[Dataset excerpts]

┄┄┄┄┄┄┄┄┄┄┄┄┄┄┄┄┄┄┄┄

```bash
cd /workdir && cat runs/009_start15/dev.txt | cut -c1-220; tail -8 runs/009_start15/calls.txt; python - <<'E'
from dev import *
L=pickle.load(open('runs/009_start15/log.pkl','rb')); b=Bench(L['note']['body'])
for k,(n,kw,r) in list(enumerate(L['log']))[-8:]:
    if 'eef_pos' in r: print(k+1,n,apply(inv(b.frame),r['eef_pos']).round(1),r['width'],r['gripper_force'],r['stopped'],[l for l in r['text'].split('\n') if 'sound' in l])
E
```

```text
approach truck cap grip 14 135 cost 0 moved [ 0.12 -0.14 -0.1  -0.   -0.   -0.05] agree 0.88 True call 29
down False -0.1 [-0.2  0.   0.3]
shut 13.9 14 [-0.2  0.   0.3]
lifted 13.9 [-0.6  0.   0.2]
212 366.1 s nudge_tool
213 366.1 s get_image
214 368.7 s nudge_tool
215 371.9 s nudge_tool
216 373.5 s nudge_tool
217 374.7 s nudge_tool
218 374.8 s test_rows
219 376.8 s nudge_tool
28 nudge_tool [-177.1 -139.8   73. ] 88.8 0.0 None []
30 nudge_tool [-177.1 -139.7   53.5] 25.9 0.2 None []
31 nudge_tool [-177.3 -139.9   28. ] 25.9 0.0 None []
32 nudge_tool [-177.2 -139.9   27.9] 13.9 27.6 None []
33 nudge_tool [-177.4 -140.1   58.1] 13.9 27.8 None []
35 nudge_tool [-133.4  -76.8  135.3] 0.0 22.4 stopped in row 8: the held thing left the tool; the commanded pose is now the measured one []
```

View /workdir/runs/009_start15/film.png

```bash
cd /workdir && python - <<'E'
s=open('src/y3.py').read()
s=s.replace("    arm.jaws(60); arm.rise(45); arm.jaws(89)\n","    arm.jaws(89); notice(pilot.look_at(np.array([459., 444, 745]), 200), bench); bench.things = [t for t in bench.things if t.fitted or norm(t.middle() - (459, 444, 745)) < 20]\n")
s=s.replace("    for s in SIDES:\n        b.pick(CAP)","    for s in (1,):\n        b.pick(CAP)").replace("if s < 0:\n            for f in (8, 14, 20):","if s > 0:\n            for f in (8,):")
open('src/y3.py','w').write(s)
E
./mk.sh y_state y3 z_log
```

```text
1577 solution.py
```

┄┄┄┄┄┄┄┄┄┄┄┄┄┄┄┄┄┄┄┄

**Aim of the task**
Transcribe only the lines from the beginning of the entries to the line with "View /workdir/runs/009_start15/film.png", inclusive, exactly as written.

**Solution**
```bash
cd /workdir && cat runs/009_start15/dev.txt | cut -c1-220; tail -8 runs/009_start15/calls.txt; python - <<'E'
from dev import *
L=pickle.load(open('runs/009_start15/log.pkl','rb')); b=Bench(L['note']['body'])
for k,(n,kw,r) in list(enumerate(L['log']))[-8:]:
    if 'eef_pos' in r: print(k+1,n,apply(inv(b.frame),r['eef_pos']).round(1),r['width'],r['gripper_force'],r['stopped'],[l for l in r['text'].split('\n') if 'sound' in l])
E
```

```text
approach truck cap grip 14 135 cost 0 moved [ 0.12 -0.14 -0.1  -0.   -0.   -0.05] agree 0.88 True call 29
down False -0.1 [-0.2  0.   0.3]
shut 13.9 14 [-0.2  0.   0.3]
lifted 13.9 [-0.6  0.   0.2]
212 366.1 s nudge_tool
213 366.1 s get_image
214 368.7 s nudge_tool
215 371.9 s nudge_tool
216 373.5 s nudge_tool
217 374.7 s nudge_tool
218 374.8 s test_rows
219 376.8 s nudge_tool
28 nudge_tool [-177.1 -139.8   73. ] 88.8 0.0 None []
30 nudge_tool [-177.1 -139.7   53.5] 25.9 0.2 None []
31 nudge_tool [-177.3 -139.9   28. ] 25.9 0.0 None []
32 nudge_tool [-177.2 -139.9   27.9] 13.9 27.6 None []
33 nudge_tool [-177.4 -140.1   58.1] 13.9 27.8 None []
35 nudge_tool [-133.4  -76.8  135.3] 0.0 22.4 stopped in row 8: the held thing left the tool; the commanded pose is now the measured one []
```

View /workdir/runs/009_start15/film.png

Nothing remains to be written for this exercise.